Me imaginé sus manos de nuevo. Eran manos que daban seguridad, manos que no temblaban. Sentí una punzada de deseo mezclada con un miedo atroz. Estaba empezando a ansiar el viernes con una desesperación que rozaba la locura. La rutina de los lunes a jueves se había convertido en un trámite, en una máscara de cartón piedra que me picaba en la cara.

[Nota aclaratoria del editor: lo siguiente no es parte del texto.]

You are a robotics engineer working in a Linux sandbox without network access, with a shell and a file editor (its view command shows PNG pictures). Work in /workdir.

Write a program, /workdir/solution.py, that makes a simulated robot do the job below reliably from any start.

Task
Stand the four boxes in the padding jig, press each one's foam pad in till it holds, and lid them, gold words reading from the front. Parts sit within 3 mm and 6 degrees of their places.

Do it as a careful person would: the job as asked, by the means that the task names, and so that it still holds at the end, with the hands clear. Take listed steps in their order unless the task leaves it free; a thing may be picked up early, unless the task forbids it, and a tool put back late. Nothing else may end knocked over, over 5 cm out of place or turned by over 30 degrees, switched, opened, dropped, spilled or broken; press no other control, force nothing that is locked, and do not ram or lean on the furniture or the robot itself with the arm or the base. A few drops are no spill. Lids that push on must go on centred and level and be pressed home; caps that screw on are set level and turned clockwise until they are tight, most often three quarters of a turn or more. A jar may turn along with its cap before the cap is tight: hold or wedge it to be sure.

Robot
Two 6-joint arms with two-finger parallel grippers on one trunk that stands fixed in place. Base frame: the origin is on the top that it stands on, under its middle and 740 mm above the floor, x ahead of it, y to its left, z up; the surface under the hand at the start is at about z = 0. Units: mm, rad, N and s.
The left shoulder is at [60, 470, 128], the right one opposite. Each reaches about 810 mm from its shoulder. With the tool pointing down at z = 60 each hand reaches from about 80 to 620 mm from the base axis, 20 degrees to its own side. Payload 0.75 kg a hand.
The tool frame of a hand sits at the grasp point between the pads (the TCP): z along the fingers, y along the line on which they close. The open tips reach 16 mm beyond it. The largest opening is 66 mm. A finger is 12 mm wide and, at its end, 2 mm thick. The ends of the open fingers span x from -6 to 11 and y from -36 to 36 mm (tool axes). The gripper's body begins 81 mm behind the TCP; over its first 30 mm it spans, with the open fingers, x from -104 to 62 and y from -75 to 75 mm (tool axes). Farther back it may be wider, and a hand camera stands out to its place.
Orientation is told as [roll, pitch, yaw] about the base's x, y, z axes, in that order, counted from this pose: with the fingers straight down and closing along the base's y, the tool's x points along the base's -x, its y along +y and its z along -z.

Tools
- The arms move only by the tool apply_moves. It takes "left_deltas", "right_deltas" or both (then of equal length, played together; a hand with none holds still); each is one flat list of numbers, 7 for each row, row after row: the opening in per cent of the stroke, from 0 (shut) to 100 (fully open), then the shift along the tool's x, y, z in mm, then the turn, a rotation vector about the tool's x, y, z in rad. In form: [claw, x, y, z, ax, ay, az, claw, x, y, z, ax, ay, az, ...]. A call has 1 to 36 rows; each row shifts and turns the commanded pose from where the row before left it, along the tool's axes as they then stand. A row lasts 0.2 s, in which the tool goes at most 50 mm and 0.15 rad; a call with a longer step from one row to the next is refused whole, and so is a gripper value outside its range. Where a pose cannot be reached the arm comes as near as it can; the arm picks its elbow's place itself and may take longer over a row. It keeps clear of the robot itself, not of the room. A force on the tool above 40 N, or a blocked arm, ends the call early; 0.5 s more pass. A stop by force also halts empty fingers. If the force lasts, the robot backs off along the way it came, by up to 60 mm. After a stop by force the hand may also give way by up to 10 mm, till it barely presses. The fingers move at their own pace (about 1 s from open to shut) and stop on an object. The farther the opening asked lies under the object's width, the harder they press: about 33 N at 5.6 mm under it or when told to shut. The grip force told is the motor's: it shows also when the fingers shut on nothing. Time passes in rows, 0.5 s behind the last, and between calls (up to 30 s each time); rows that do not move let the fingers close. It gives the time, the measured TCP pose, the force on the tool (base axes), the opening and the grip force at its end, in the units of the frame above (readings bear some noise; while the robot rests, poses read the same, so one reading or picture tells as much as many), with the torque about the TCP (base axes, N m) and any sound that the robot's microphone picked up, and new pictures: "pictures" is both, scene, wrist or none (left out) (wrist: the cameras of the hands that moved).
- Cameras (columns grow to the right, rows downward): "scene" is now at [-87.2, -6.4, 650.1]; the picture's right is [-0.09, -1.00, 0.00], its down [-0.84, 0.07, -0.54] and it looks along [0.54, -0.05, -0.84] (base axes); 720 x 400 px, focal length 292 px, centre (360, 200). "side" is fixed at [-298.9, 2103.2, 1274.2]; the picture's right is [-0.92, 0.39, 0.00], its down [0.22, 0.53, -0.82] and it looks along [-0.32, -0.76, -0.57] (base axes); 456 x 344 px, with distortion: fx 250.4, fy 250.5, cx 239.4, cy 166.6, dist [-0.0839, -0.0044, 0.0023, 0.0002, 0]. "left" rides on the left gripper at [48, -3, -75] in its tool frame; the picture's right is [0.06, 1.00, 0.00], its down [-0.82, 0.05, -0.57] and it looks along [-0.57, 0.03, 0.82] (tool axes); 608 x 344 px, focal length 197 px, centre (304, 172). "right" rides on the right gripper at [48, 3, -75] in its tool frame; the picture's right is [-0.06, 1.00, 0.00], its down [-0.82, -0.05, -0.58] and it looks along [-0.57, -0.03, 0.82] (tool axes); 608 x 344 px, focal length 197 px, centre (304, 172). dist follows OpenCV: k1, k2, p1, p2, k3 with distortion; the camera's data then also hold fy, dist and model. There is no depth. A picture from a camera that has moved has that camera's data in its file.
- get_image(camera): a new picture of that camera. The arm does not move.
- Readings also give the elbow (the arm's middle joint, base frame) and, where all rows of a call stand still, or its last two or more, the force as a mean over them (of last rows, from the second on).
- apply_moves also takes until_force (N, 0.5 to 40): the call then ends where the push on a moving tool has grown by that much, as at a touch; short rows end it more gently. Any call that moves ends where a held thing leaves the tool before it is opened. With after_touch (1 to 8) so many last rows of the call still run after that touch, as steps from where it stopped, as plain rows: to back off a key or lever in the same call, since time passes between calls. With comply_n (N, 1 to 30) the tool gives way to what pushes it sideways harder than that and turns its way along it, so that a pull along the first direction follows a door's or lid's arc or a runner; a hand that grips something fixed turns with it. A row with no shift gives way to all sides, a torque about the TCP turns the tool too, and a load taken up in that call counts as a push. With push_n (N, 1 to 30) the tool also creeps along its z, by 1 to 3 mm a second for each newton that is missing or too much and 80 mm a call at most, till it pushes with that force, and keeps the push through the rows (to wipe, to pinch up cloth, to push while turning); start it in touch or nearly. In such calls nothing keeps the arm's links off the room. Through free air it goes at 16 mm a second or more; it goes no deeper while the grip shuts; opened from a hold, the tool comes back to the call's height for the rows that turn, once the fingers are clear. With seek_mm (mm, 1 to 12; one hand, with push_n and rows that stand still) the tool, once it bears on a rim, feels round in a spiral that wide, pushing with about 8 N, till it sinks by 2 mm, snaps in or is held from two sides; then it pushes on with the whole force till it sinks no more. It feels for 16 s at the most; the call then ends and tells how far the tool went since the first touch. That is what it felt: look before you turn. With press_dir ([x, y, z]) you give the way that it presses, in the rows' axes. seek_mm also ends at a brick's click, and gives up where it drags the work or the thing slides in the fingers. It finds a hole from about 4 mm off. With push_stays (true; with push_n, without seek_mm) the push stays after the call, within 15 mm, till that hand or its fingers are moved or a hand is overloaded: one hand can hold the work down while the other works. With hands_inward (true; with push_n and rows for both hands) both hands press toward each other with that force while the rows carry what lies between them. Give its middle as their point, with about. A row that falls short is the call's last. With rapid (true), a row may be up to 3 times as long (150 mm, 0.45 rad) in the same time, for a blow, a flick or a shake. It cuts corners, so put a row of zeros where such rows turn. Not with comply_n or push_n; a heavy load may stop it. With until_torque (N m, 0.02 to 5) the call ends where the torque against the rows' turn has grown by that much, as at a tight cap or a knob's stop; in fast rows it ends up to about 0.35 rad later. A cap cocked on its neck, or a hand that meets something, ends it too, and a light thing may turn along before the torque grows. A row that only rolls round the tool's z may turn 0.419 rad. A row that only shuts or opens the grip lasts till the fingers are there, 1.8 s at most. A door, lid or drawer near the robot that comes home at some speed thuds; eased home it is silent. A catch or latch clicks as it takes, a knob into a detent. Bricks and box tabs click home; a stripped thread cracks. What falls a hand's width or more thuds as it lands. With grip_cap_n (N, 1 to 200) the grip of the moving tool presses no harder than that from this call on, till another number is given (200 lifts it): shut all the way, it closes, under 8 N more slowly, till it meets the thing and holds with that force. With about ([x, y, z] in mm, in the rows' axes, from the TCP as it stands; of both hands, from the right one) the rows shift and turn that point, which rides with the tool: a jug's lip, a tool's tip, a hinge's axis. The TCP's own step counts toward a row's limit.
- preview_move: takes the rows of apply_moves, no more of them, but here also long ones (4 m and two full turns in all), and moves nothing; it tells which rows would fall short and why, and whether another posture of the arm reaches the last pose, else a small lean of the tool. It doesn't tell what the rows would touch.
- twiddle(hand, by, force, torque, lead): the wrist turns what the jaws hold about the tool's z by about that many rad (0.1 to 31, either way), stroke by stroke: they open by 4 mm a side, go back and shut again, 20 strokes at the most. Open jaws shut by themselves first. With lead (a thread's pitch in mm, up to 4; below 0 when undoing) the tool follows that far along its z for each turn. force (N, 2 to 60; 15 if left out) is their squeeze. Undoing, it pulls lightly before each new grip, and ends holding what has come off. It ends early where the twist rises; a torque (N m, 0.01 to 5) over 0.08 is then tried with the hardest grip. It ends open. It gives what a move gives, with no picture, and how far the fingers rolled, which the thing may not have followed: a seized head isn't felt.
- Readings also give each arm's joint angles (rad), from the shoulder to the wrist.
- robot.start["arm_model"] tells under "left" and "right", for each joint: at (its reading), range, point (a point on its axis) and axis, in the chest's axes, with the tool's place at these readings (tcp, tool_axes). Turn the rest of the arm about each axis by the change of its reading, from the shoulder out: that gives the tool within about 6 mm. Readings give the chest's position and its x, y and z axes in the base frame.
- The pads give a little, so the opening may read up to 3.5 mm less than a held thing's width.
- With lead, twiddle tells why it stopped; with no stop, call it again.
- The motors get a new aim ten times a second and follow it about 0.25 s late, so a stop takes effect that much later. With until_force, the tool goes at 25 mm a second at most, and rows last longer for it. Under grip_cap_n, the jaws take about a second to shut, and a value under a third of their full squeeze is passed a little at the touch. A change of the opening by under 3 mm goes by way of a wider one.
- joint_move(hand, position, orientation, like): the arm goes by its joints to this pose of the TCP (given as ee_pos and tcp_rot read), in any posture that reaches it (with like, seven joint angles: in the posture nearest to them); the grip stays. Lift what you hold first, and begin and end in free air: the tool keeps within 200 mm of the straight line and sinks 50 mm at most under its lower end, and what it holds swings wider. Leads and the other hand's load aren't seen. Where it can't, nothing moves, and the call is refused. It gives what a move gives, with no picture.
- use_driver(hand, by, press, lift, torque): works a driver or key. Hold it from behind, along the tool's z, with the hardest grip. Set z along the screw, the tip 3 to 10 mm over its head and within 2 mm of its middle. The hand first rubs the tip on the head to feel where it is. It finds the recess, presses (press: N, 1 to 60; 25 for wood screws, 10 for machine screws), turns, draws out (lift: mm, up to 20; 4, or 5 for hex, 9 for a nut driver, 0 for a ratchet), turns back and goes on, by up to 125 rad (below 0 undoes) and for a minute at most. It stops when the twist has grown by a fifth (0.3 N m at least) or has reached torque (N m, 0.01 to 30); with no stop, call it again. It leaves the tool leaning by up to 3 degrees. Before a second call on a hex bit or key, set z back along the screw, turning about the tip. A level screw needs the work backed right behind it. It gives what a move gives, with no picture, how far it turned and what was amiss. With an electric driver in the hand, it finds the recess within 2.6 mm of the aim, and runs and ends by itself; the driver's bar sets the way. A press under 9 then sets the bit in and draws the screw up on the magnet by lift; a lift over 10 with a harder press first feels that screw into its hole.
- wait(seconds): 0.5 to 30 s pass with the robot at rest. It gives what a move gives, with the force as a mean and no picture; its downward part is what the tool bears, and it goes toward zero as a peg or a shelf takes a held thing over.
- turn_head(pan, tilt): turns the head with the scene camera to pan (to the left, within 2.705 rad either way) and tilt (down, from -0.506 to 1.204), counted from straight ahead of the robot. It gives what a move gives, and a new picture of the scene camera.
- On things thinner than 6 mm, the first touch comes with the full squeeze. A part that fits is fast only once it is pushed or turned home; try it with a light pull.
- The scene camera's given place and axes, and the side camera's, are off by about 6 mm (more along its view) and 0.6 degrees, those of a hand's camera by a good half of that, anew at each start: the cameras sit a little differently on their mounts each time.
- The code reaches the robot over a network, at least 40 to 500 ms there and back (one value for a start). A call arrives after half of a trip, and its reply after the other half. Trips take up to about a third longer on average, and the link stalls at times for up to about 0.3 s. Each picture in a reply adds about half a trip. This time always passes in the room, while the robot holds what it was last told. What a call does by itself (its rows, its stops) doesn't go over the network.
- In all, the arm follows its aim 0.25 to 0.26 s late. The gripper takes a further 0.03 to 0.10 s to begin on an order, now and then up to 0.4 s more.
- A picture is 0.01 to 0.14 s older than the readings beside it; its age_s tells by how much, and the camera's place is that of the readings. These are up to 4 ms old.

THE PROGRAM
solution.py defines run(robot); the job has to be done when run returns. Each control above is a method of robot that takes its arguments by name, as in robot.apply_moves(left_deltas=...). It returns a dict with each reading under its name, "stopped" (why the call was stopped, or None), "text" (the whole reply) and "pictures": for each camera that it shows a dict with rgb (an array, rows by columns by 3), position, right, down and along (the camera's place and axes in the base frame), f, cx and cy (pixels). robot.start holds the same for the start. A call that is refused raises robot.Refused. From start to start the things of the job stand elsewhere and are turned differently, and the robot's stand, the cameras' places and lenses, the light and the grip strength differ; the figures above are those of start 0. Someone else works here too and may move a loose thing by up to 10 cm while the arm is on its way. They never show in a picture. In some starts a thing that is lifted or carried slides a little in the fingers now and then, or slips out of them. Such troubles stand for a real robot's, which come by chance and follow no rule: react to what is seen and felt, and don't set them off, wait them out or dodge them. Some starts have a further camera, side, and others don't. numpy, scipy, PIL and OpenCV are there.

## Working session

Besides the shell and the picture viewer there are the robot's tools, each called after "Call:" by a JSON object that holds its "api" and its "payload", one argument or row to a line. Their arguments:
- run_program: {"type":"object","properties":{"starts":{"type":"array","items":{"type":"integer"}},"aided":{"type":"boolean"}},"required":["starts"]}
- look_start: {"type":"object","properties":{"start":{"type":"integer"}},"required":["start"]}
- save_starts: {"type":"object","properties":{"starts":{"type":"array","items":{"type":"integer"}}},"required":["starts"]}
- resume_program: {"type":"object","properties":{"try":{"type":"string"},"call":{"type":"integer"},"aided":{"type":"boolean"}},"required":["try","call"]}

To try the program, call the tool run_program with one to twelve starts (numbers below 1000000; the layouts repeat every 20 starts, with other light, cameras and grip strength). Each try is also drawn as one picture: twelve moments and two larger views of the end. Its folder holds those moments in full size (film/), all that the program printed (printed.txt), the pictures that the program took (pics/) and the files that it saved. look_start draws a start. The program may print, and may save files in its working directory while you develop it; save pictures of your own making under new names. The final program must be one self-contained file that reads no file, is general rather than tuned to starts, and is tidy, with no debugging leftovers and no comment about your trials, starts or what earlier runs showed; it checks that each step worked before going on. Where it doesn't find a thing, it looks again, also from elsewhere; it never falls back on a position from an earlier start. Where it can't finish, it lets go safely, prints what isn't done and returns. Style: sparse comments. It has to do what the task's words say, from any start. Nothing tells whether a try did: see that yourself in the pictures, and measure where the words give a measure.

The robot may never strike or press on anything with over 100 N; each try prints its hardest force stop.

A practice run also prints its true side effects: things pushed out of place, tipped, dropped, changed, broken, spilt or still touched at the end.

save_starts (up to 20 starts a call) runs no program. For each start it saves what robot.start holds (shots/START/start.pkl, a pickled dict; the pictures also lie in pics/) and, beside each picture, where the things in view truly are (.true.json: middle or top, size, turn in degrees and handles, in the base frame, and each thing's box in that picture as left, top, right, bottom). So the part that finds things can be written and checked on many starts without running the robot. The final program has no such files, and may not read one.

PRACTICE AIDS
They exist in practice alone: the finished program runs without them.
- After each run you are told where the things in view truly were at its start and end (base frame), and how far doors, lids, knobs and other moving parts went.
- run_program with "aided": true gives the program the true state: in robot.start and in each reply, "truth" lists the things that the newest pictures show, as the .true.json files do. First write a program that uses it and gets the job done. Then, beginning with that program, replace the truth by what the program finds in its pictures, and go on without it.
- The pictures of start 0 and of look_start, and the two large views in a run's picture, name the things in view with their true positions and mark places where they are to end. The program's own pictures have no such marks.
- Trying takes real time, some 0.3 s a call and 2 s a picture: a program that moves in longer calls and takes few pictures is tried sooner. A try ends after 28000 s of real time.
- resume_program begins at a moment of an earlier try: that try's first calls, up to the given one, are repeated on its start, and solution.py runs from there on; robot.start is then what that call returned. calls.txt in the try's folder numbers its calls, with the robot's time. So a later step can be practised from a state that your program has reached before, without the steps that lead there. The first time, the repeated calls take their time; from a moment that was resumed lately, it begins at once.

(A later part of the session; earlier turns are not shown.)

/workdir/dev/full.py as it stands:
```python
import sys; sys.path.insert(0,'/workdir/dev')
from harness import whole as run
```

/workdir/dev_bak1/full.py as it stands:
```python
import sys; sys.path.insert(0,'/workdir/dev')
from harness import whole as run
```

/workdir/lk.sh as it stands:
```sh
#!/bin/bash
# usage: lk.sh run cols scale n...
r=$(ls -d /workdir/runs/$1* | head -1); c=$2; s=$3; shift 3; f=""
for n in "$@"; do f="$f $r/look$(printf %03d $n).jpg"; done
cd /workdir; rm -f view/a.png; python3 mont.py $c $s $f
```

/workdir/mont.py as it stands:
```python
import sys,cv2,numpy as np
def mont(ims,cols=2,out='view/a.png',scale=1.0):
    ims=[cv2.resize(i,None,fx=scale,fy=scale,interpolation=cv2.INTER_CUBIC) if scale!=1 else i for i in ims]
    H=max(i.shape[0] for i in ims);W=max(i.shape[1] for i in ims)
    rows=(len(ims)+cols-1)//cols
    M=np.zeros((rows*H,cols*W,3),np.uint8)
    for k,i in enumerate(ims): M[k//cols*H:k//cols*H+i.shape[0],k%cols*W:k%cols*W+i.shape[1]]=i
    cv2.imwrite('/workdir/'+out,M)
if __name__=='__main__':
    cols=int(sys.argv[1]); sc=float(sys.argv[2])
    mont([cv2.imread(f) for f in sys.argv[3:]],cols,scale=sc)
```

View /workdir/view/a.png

Mañana sería la gala. Tendría que ponerme el vestido gris perla, sonreír a los senadores y escuchar los planes de mi padre para mi ascenso a socia. Tendría que ser Alicia Vázquez. Pero mientras mi cuerpo estuviera en ese salón de baile lujoso, mi mente estaría en un callejón oscuro, frente a una puerta metálica, esperando a que el hombre de la máscara de plata me dijera: "Bienvenida a casa".

Porque ese era el problema: por primera vez en treinta años, el lugar donde no tenía nombre se sentía mucho más como mi hogar que el lugar donde todos conocían quién era.

Me abracé a mí misma en la cama, sintiendo el frío de las sábanas de seda. Solo faltaban tres días para el viernes. Tres días de protocolo. Tres días de mentiras. Tres días de ser perfecta para poder, finalmente, volver a ser real en la oscuridad.